I'm using Guice 4.0 Beta 2 on a new project after having used Guice 3.0 on a previous project.

In my current project there is an ApplicationConfiguration object this is derived from the HTTP request using an ApplicationConfigurationProvider:

  @Inject
  public ApplicationConfigurationProvider(HttpServletRequest request)
  {
    this.request = request;
  }

  @Override
  public ApplicationConfiguration get()
  {
    ApplicationConfiguration app = null;

    Map<String, ApplicationConfiguration> appMap = 
            (Map<String, ApplicationConfiguration>) request.getSession()
            .getServletContext()
            .getAttribute(ContextKeys.APPLICATION_CONFIGURATIONS.toString());

    //get the host.....
    String host = request.getServerName();
    if(host.equals("localhost"))
    {
      app = appMap.get("abcclient");
    }
    else
    {
      app = appMap.get("xyzclient");
    }

    return app;
  }

The binding looks like this:

bind(ApplicationConfiguration.class).toProvider(ApplicationConfigurationProvider.class).in(RequestScoped.class);

So far so good. This works as expected. Please note that other Provider classes depend on having the ApplicationConfiguration injected into them.

This is where I'm having trouble: I have some batch processing that needs to happen. The batch process is not initiated by an HTTP request. I have the correct ApplicationConfiguration instance available (it doesn't need to be selected by using the HTTP request) but I don't know how to bind this, or tell the Injector to use this instance rather than the ApplicationConfigurationProvider.

I thought I could create a custom scope and seed it with the ApplicationConfiguration instance that I wanted to use for that scope, but it didn't work. I created the custom scope using the example on the Guice wiki.

I thought I could bind the ApplicationConfiguration to some other type of Provider in the custom scope, but that didn't work either, because Guice only allows a particular key to be bound once.
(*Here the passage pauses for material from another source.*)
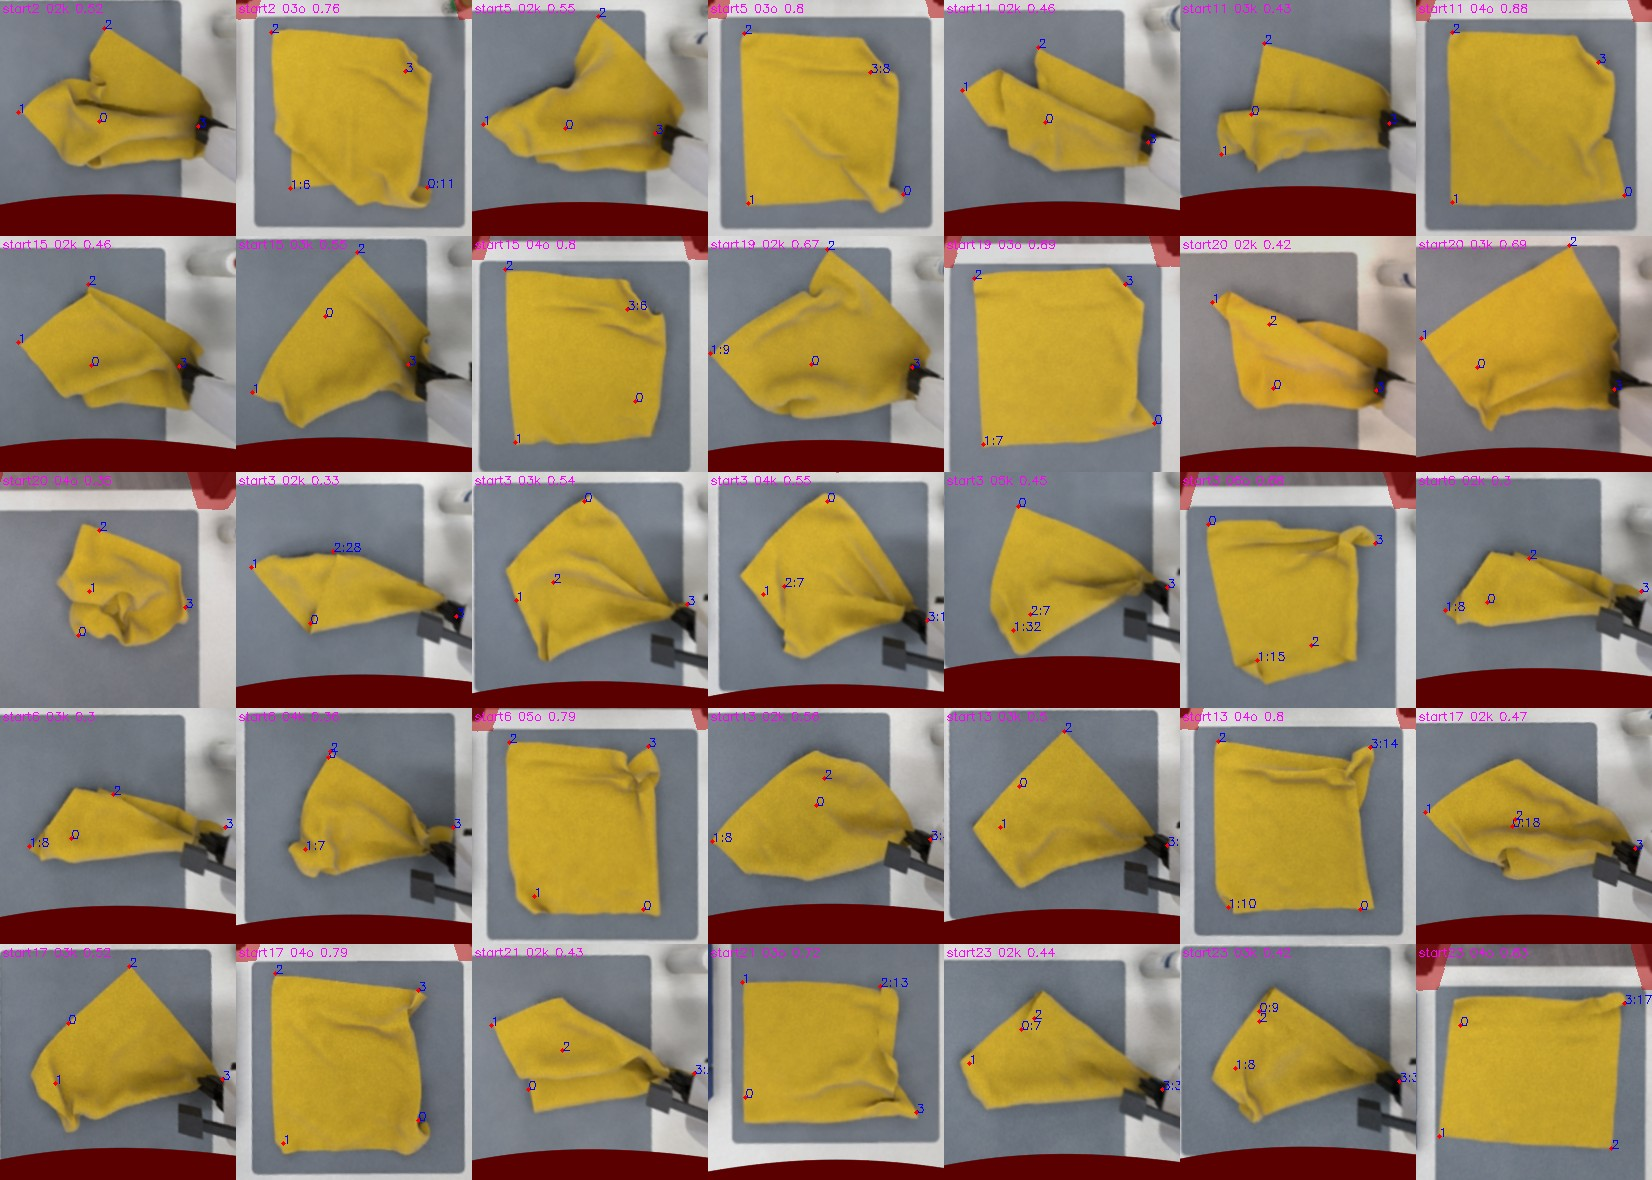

In summary, I need to bind ApplicationConfiguration to a particular instance that I already have when in "batch" mode (when I have it available outside of a request), and use the ApplicationConfiguratoniProvider when inside an HTTP request. I'm hoping that if I have the ApplicationConfiguration instance, the other Providers into which it will be injected will work as they do now (when inside an HTTP request).

How can I do that?

Thank you!!!!

-Ryan

Was it helpful?

Solution 2

OK, I figured it out.

What I really wanted to do was reuse the RequestScope outside of an HTTP request, but I didn't think it was easily possible. It turns out it is, and the ServletScopes.scopeRequest method is what I needed.

This comment on the Guice forum is what actually led me on the right path:

https://groups.google.com/d/msg/google-guice/ozexD9etcXI/40kbz1PDdIEJ

I seeded the seedMap with the few request scoped variables that were defined in the injector bindings, created the Callable as shown, and it worked!

Here is the JavaDoc, which says that the scopeRequest method does just what I wanted it to do:

http://google-guice.googlecode.com/svn/trunk/javadoc/com/google/inject/servlet/ServletScopes.html

Thank you to everybody for the help!!

OTHER TIPS

There's numerous ways to approach this. If you know whether the application is in "batch" mode or normal mode at startup, you can do this:

@Override
public void configure() {
    if (isInBatchMode) {
        bind(ApplicationConfiguration.class)
                .toInstance(batchInstance);
    } else {
        bind(ApplicationConfiguration.class)
                .toProvider(ApplicationConfigurationProvider.class)
                .in(RequestScoped.class);
    }
}

Where isInBatchMode and batchInstance are passed in to the Module. Or you can make two different modules and install different ones depending on the configuration, etc.

You can also write a custom provider that returns the instance from the request if you're inside an HTTP request, and the "batch" instance otherwise. You can check if you're in an HTTP request with a custom filter.